What a powerful evening at the final session of our Innovative School Series with school teams from SD67 and SD53. This year one of our Through a Different Lens inquiry series challenged school teams to engage with their diverse learners as informants, co-learners and ultimately transformation leaders in making school goals and activities meaningful for everyone. At our final evening of the series school teams shared how they used student voice to help them set goals, plan, take action, reflect on, and adapt their school growth plan - at the classroom and at the whole school level.
Throughout the series, schools offered ideas on ways they were listening to students - through interviews, daily work, surveys, forums, etc. We had a number of students come and share in a number of our sessions. But last night it just somehow all came together with both creative ideas and powerful stories.
We heard about 'passion profiles' at secondary where teachers can learn about the interests and passions of their students which allows them to begin conversations. We heard how important it is to listen to students who are in a place in their lives where school is not a priority because shelter, space, food, and love are, and how over time they become more interested in education and their future. We heard about students delving into topics such as cyber bullying and mental health issues, crafting questions for further inquiry, and then going out and interviewing their middle school peers about these issues and trying to understand what others are facing. Teams shared how they are conferencing with students to find evidence of the teachings they are exposing them to - risk taking, courage, and love - and how the responses they received helped them see students as knowledge keepers, not just knowledge receivers. We heard about kids not just having student voice but agency - participating in and planning activities and events important for their learning and that honoured and made a difference for others.
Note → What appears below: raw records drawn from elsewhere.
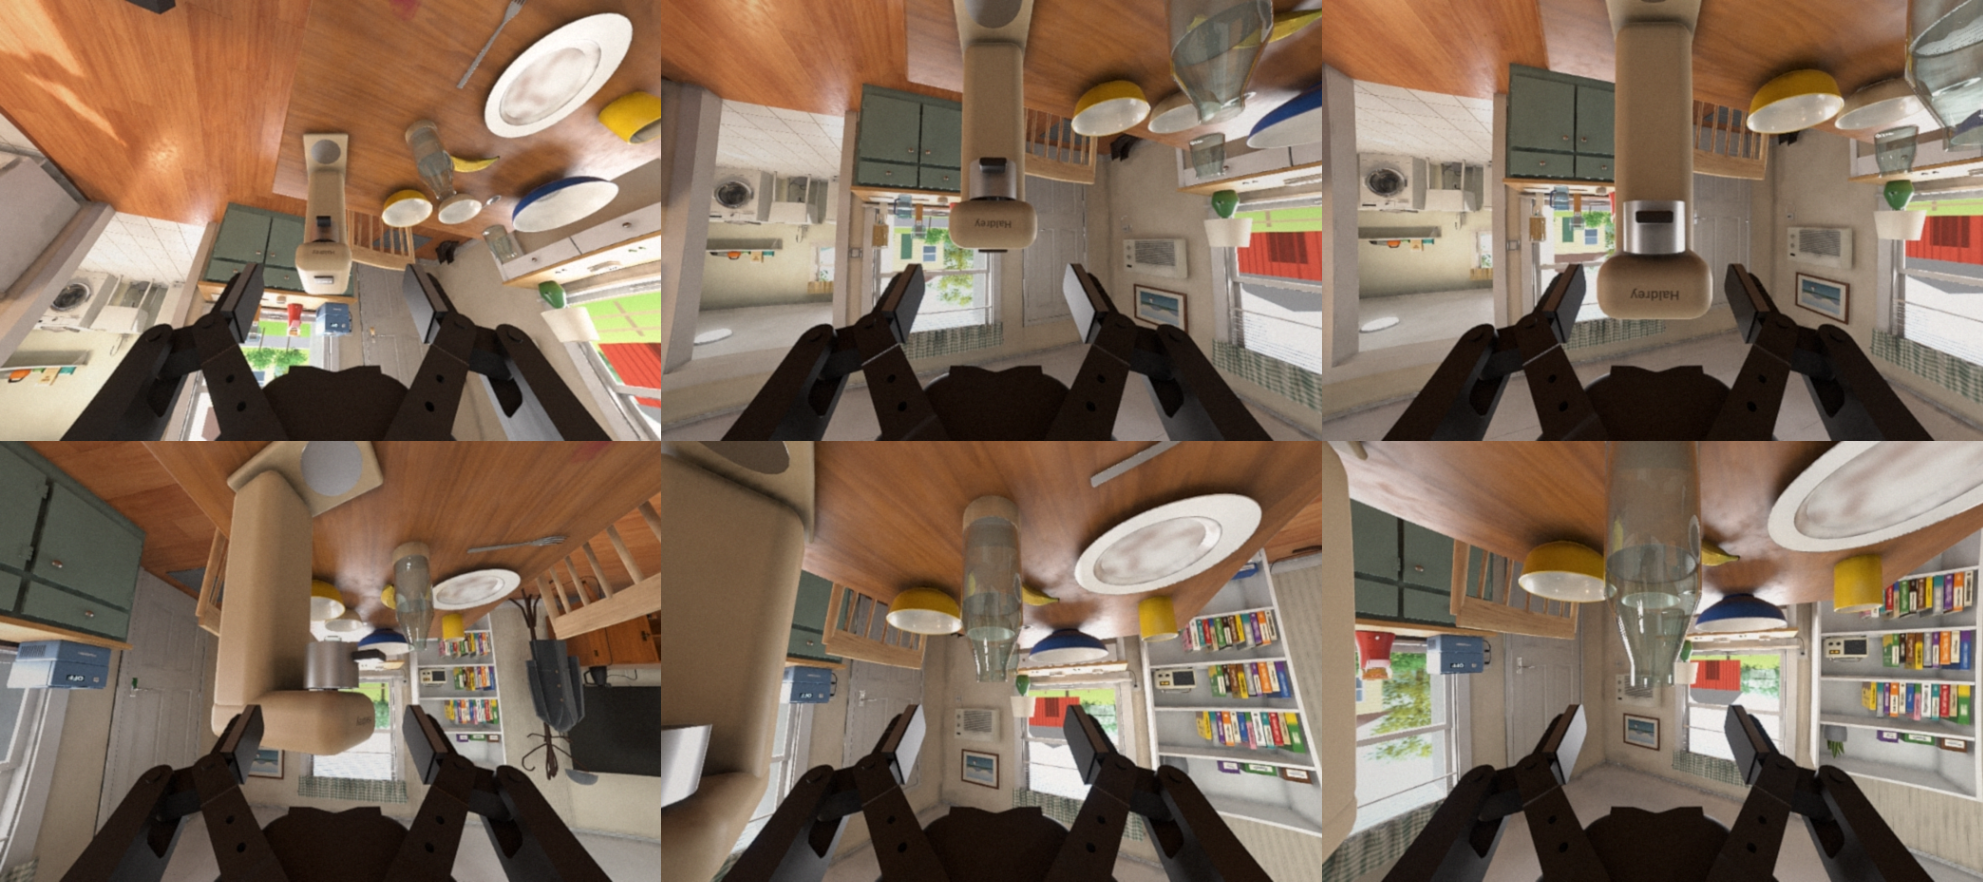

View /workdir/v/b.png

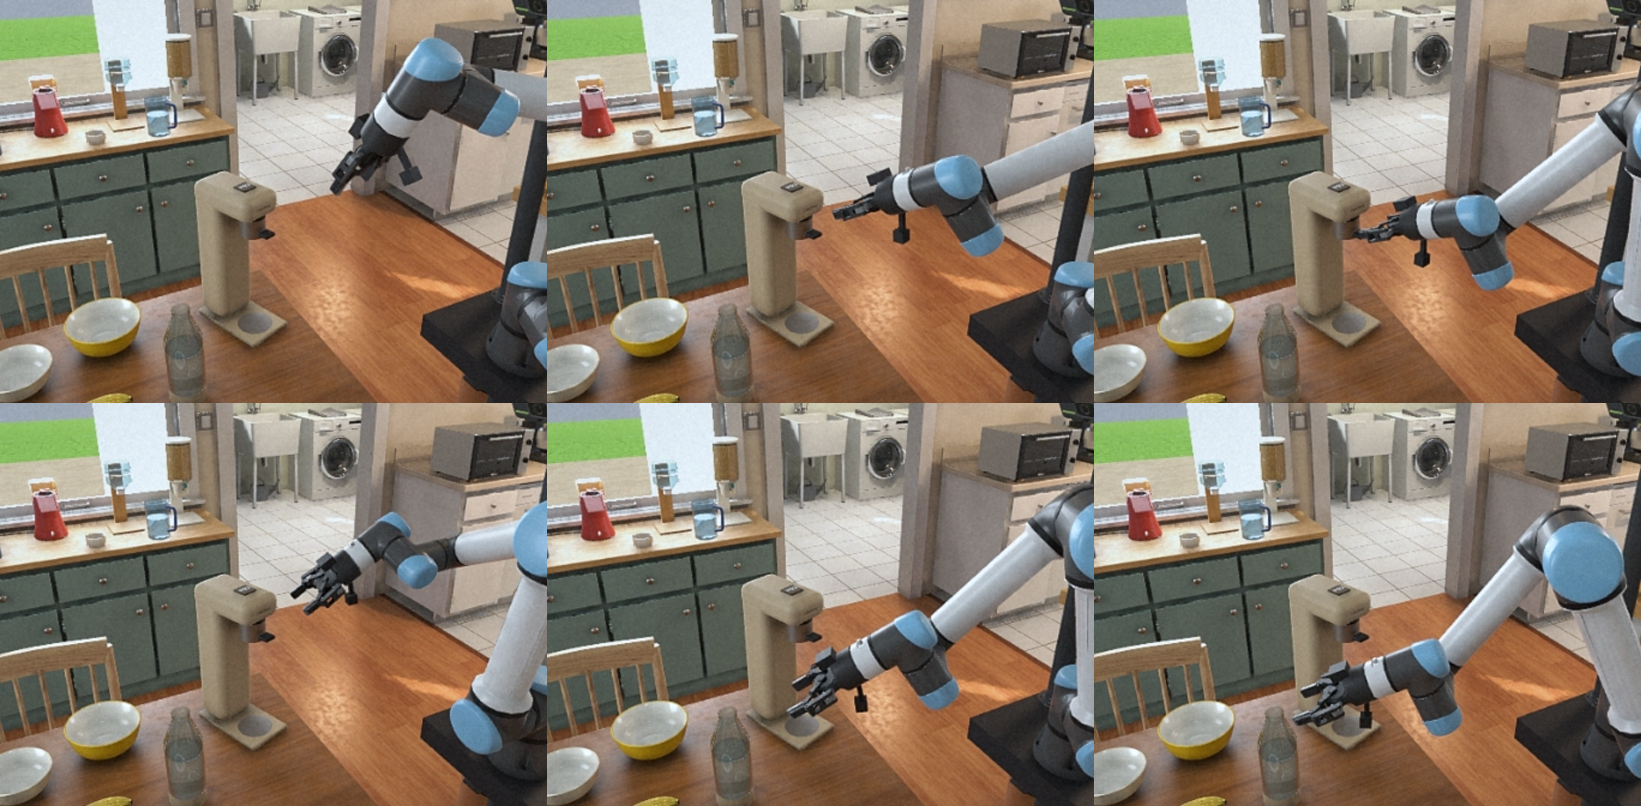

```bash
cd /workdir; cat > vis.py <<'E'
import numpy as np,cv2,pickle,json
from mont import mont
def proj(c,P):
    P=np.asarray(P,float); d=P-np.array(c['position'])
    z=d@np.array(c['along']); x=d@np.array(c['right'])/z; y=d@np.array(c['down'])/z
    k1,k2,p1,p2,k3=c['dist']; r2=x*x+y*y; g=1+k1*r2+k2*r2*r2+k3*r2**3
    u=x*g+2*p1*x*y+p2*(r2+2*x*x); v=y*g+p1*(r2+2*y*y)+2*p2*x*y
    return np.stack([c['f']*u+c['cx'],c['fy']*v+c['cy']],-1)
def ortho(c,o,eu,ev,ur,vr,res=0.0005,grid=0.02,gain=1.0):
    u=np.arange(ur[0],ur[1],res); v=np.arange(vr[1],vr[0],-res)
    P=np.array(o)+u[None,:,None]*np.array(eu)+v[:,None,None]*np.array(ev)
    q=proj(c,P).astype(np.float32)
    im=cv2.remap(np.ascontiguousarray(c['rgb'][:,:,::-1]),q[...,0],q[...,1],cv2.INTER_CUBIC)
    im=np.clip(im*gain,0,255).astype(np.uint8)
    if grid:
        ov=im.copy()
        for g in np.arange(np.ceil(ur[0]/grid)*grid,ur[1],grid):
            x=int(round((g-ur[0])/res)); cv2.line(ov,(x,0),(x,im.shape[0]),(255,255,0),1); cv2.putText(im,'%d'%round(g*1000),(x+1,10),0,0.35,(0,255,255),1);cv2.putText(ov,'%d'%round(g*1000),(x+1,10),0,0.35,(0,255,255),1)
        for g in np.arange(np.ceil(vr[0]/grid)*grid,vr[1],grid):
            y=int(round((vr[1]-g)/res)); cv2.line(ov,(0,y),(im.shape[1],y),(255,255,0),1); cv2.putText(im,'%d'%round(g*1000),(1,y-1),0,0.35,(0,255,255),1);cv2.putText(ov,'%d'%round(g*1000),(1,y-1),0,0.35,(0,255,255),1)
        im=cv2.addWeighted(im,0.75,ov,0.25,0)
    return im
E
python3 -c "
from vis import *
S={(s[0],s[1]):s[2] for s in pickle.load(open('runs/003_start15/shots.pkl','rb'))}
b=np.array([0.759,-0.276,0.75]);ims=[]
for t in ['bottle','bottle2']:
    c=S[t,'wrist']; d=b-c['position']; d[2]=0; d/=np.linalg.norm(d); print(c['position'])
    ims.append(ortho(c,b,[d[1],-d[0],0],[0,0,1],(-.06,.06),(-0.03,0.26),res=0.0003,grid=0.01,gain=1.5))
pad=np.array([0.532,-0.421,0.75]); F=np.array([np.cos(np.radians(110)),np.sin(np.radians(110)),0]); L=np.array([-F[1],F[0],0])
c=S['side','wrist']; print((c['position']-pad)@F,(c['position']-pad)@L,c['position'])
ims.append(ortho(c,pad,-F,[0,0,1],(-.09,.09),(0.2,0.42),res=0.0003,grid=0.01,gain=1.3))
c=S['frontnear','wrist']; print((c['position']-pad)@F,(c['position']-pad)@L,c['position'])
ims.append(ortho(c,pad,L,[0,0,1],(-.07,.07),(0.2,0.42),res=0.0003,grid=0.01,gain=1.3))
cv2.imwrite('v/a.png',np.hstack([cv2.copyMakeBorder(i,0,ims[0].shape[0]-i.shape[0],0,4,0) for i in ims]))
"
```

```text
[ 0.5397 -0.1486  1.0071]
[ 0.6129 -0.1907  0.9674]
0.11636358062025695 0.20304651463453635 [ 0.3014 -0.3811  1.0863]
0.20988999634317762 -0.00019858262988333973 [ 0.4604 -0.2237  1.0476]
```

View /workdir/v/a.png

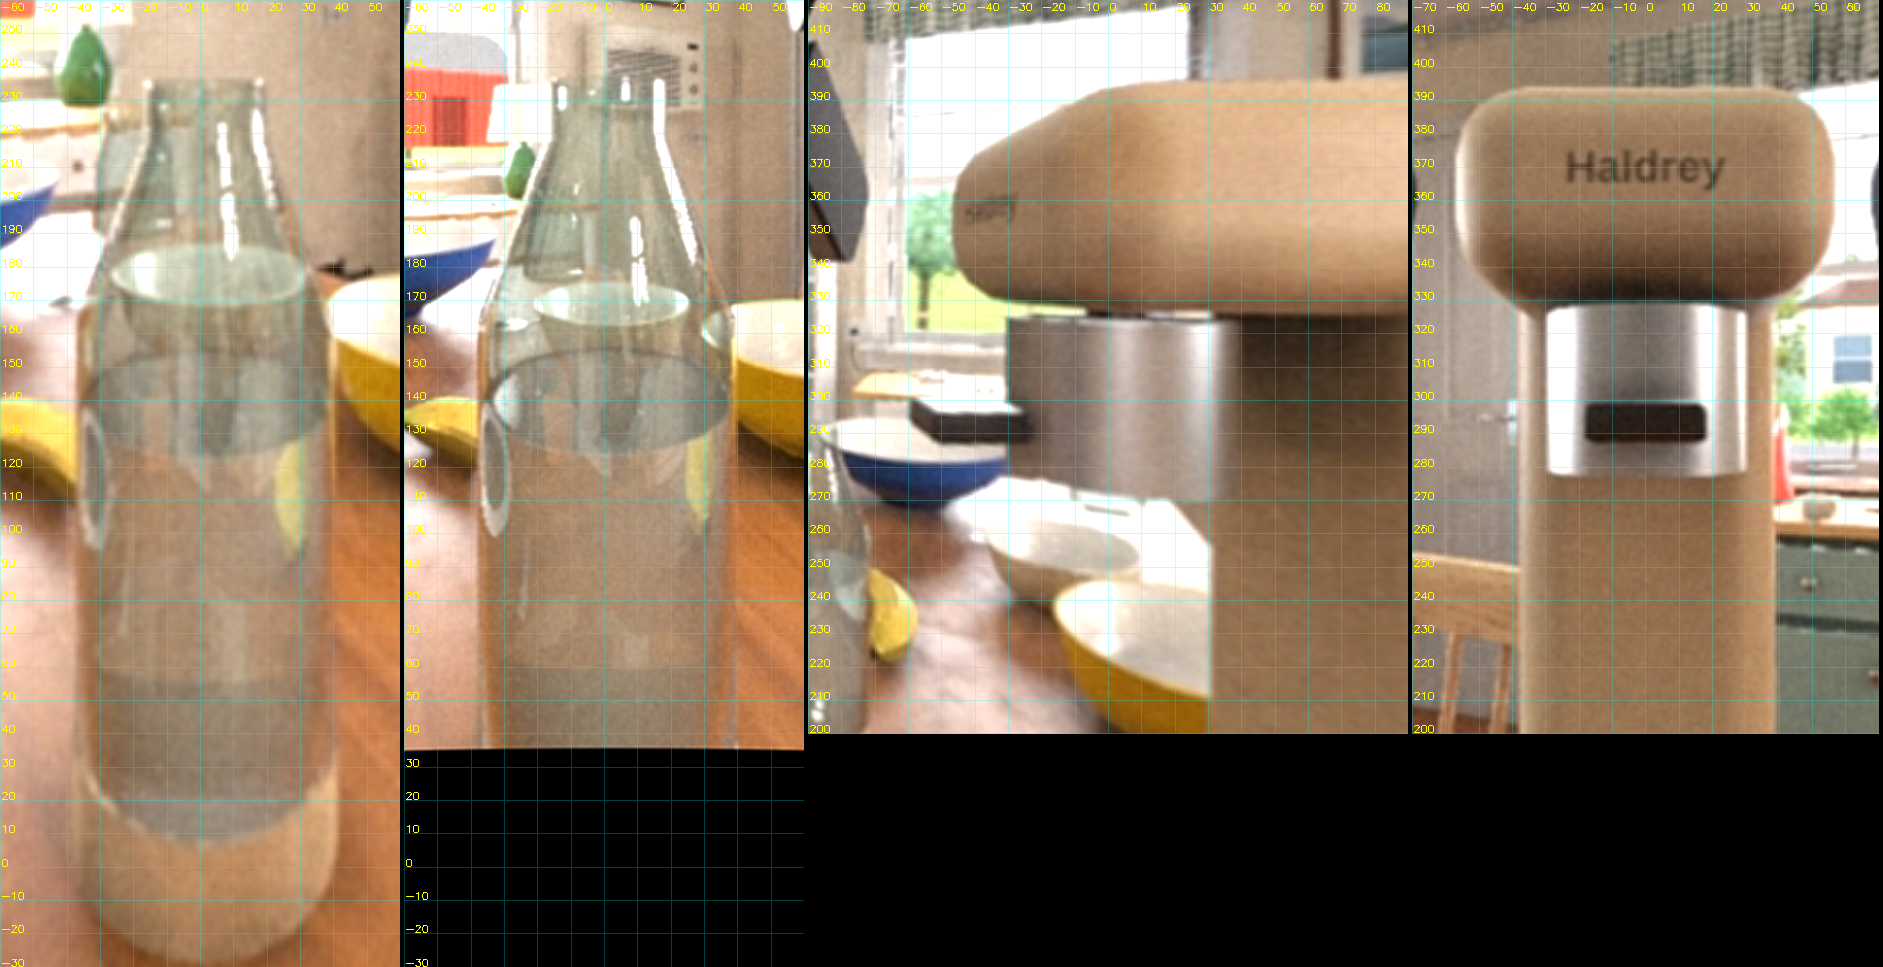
Overall the theme was so evident - we learn so much when we stop and listen, when we plan and make space for students' insights, and when we change things once we have listened.
The evening was powerful.
Big thanks to all who participated in SD67 and SD53, and supreme thanks to Dr. Leyton Schnellert who with great enthusiasm and energy asks important questions, prods us on, shows fabulous examples from throughout BC where things are happening, and fills us with the confidence that we too can do great things with our kids! He reminds us that one of the most important things that we can do is nurture every student to speak on their own behalf, become experts in their own learning strengths, and develop the ability to communicate their insights. It is our most diverse students who can help us transform education for all.
Blog by Judith King who is thankful for the planning committee: Todd Manuel, Shona Becker, Marcus Toneatto, and Leyton Schnellert.